February 1918. She was sitting in the small paneled room she used now as her private office when one of the maids, after three attempts, announced a visitor. Lily, used to interesting versions of Belgian names, took little notice.

“A Mr. Heartfelt Levissey, m'lady.”

He was about her age, of medium height, with receding brown hair and deep-set eyes.

“I must apologize, Lady Firth, for causing this difficulty with my name.” Bowing, clicking of heels.

She said in a cool voice, “It's for
us
to apologize. We have several Belgian families in the village.” Her smile was cool also. “There have been some interesting versions of
those
names.”

He smiled. “The correct name is Ahlefeldt-Levetzau. Erik. You will know the purpose I am sent here. If you should wish to show me now?”

“Oh please,” she said, “please, Mr. Ahlefeldt, although the work is urgent, I hardly think—”

“But I should wish to work immediately, I am told everything is much in arrears—”

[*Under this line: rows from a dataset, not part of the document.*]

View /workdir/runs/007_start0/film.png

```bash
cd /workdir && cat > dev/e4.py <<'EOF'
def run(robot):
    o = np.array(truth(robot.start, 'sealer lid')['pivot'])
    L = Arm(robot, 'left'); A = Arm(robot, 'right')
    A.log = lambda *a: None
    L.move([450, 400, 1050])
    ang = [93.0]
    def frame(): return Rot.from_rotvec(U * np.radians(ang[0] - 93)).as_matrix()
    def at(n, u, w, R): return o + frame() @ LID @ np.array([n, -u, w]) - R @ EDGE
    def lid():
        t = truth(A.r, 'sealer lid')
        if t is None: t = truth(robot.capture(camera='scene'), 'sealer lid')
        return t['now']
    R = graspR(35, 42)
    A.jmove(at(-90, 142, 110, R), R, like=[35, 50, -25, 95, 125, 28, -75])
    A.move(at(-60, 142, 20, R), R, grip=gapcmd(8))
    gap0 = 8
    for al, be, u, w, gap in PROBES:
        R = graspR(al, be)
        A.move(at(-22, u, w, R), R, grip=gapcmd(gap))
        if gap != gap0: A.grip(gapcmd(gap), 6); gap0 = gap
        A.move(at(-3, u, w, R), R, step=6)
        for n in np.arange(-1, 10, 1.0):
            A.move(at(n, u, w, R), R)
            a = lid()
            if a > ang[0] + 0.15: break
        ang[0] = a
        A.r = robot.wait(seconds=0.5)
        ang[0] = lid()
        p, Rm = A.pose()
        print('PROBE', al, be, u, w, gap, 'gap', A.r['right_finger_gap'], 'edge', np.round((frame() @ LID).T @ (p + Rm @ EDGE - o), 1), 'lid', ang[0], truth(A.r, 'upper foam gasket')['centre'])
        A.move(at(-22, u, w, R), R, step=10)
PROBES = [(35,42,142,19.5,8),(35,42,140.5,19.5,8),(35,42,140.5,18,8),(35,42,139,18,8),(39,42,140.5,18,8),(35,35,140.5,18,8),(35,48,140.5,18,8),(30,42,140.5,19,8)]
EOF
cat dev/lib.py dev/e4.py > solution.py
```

“An exaggeration. Sir Robert, in spite of his health, has been perfectly in control.” That I should be driven to defending Robert, she thought.

“I am sorry. I have been misinformed.”

That phrase—“to rub someone the wrong way.” She felt exactly as if the skin of her body—pinpoints of irritation. I am tired, she thought. She had already forgotten his name. She could not wait for documents to inform her, so (and it must humiliate him) she had to ask. When he told her, she said, “I am sure you see the difficulty. If I hadn't known better I would have thought
it a—German one.” My conduct is unpardonable, she thought. Fatigue, not an excuse.

She was not sure if he was angry or insulted, or both. “Ahlefeldt-Levetzau—if the documents concerning me have not reached you,
Ahlefeldt-Levetzau.
It is a Danish name. I am from Denmark, Lady Firth.”

It is laughable, she thought. They would hardly send a German, even one living in England. But although he is nothing to do with the enemy, I have
made
an enemy. She saw nothing to do now but to explain as briefly as possible what her own work entailed, and to arrange what he should discuss with Robert on Robert's return. All the while she felt this prickling of the skin, gooseflesh almost. It is positive dislike. And what does that often lead to? The man who in the next few months I shall see most of. Proximity. And a husband who is one in name only now. (And thank God that it is not likely I shall ever again have to submit to that degradation. Ornate Egyptian necklace pressing against my flesh. Ringed, belted, fettered. The
Waterfall.)
She thought tiredly, I suppose it may well end in an
affaire.

It was this thought, and also perhaps crossness with herself, that caused her to say, when the bell was answered:

“Would you arrange, please, for
Herr
Ahlefeldt's luggage to be taken to the cottage?”